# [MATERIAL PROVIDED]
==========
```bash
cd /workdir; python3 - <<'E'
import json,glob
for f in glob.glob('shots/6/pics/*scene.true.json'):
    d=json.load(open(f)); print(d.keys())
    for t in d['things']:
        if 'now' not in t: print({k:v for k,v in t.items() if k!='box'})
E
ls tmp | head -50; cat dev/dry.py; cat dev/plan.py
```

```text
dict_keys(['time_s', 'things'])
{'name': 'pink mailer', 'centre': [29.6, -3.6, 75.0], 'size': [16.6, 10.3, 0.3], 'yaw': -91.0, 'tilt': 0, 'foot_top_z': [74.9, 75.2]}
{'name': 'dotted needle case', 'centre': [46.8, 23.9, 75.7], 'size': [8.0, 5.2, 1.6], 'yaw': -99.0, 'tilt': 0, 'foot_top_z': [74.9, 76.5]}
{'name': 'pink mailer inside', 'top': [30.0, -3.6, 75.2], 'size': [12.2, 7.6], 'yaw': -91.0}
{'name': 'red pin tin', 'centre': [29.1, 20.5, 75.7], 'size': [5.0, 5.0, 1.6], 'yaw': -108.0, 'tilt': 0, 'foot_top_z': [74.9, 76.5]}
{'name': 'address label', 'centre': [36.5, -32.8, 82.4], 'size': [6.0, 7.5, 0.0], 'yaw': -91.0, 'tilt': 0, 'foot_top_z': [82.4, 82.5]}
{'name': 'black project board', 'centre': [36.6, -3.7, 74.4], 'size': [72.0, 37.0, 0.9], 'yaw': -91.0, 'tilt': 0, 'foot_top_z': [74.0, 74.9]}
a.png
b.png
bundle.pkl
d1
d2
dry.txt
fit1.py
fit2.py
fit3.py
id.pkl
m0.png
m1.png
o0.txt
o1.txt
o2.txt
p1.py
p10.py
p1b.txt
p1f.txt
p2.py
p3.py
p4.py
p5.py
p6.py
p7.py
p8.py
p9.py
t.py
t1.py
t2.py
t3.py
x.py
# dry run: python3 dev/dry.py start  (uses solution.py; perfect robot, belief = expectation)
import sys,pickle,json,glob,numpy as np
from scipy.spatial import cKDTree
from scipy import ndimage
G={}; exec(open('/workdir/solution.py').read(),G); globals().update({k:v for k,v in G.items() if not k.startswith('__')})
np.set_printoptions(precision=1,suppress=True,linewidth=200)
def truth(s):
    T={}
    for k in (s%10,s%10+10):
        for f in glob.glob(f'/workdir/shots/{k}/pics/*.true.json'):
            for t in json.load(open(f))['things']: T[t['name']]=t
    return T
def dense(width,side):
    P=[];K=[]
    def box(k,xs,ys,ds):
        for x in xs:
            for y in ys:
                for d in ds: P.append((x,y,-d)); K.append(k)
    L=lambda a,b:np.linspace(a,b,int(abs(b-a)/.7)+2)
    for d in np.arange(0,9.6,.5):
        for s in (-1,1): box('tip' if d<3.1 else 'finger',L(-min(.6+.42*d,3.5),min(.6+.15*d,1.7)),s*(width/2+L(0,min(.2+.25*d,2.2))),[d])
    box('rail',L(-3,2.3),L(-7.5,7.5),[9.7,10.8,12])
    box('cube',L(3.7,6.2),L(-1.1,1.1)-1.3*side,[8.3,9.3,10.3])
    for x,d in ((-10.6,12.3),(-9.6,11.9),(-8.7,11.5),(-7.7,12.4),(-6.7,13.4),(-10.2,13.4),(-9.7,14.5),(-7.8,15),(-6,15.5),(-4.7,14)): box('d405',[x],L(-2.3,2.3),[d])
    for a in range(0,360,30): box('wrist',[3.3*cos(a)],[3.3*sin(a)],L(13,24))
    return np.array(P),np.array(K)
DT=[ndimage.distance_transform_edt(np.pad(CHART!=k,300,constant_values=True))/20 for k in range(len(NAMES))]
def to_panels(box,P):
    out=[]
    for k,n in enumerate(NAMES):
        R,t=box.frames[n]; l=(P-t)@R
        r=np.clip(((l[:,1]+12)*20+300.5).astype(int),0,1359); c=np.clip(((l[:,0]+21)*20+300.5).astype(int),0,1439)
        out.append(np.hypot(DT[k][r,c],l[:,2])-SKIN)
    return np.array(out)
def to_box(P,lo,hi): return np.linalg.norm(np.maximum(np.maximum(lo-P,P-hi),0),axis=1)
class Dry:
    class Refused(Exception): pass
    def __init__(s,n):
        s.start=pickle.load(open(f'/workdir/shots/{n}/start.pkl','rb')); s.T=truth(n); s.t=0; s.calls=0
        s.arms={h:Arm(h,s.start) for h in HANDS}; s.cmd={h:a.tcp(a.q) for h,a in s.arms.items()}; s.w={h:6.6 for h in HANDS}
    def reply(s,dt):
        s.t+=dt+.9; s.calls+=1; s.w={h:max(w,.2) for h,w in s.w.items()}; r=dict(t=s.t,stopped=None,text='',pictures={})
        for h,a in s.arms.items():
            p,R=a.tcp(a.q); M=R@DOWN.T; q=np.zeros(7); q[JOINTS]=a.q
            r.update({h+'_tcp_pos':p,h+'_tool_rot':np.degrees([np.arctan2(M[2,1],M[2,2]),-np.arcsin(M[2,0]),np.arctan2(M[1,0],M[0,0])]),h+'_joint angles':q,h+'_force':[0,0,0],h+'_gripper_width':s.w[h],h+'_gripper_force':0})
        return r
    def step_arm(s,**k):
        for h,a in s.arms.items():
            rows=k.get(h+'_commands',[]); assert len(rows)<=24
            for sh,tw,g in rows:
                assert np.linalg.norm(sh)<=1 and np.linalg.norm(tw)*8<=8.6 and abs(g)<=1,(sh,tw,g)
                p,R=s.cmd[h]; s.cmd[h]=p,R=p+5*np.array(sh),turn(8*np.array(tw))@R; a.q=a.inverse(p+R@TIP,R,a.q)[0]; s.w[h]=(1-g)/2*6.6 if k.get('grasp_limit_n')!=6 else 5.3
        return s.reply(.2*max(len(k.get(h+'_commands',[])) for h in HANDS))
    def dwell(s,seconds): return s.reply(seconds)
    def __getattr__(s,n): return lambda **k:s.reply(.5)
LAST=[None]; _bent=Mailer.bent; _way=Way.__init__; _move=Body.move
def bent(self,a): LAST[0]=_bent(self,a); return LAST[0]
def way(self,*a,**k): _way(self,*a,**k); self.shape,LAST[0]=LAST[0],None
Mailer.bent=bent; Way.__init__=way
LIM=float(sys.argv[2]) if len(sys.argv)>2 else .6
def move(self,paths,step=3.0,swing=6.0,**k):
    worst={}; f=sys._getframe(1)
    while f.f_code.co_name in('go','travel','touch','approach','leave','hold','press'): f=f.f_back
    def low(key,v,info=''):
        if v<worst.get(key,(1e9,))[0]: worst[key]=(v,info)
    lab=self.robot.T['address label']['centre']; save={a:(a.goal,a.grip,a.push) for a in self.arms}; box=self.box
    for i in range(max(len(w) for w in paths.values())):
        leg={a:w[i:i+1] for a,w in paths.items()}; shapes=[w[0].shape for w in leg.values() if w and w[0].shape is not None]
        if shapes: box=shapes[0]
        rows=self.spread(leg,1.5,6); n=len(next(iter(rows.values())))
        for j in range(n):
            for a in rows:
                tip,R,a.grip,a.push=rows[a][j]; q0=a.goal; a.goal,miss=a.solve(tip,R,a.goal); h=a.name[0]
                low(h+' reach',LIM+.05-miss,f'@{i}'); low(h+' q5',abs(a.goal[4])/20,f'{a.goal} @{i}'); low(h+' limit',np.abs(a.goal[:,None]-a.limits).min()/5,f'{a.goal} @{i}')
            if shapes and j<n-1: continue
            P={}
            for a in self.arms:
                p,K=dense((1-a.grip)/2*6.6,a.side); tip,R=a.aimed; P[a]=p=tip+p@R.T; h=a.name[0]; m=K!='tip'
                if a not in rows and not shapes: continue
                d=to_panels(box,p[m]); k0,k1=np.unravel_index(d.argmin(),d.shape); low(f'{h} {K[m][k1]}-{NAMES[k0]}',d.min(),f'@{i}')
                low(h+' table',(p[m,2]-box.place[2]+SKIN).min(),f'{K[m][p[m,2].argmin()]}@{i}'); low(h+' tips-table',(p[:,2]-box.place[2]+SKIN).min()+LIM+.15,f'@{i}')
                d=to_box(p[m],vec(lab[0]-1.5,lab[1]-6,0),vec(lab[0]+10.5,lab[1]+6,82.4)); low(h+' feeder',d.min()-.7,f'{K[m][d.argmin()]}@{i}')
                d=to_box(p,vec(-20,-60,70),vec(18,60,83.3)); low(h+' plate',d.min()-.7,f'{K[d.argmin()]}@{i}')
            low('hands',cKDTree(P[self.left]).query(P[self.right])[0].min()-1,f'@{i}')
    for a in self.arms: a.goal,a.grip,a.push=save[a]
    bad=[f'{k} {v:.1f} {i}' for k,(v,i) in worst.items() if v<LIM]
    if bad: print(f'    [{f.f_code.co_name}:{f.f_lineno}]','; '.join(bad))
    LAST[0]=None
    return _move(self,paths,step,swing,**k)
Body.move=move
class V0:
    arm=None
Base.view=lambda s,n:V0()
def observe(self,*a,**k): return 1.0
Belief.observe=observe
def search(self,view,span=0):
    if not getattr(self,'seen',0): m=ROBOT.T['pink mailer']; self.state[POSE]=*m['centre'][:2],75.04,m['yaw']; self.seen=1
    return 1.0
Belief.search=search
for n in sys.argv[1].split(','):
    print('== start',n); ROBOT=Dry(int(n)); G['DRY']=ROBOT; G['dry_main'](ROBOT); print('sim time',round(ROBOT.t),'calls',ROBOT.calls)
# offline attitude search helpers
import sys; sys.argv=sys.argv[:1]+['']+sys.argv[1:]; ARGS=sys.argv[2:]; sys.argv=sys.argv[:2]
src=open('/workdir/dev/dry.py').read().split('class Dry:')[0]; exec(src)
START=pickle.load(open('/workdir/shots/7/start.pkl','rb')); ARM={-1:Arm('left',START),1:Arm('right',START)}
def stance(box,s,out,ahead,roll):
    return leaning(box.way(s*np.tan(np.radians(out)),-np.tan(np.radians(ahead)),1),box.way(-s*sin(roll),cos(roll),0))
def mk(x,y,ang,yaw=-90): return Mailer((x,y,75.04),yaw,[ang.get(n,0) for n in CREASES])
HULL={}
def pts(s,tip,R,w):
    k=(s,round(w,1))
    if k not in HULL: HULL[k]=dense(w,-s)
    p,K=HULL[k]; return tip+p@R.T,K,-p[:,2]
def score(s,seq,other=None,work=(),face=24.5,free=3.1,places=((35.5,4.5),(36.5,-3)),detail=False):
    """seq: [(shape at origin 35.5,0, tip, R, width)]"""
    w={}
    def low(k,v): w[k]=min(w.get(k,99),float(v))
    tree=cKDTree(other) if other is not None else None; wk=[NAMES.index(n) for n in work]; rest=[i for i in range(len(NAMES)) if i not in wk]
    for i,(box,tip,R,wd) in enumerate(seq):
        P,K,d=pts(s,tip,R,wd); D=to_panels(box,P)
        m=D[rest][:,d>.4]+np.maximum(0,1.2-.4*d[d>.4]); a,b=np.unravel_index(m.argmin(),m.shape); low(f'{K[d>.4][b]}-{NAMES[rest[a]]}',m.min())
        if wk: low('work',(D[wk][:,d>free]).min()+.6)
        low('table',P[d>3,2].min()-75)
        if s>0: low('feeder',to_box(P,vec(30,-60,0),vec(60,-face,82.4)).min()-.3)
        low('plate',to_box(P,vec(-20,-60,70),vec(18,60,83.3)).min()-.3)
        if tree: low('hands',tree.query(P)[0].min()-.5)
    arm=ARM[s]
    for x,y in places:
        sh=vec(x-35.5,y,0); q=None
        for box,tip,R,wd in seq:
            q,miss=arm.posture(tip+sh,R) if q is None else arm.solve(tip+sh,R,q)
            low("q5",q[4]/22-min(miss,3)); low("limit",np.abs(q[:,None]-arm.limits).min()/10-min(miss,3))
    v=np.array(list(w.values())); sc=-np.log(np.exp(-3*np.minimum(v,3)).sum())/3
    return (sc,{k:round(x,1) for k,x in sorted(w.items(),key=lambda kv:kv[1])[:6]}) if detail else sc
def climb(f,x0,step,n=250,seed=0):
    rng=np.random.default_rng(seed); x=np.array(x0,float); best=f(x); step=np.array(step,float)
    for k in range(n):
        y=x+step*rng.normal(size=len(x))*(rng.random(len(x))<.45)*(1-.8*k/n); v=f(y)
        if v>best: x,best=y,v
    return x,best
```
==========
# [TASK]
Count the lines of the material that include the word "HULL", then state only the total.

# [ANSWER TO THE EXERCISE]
3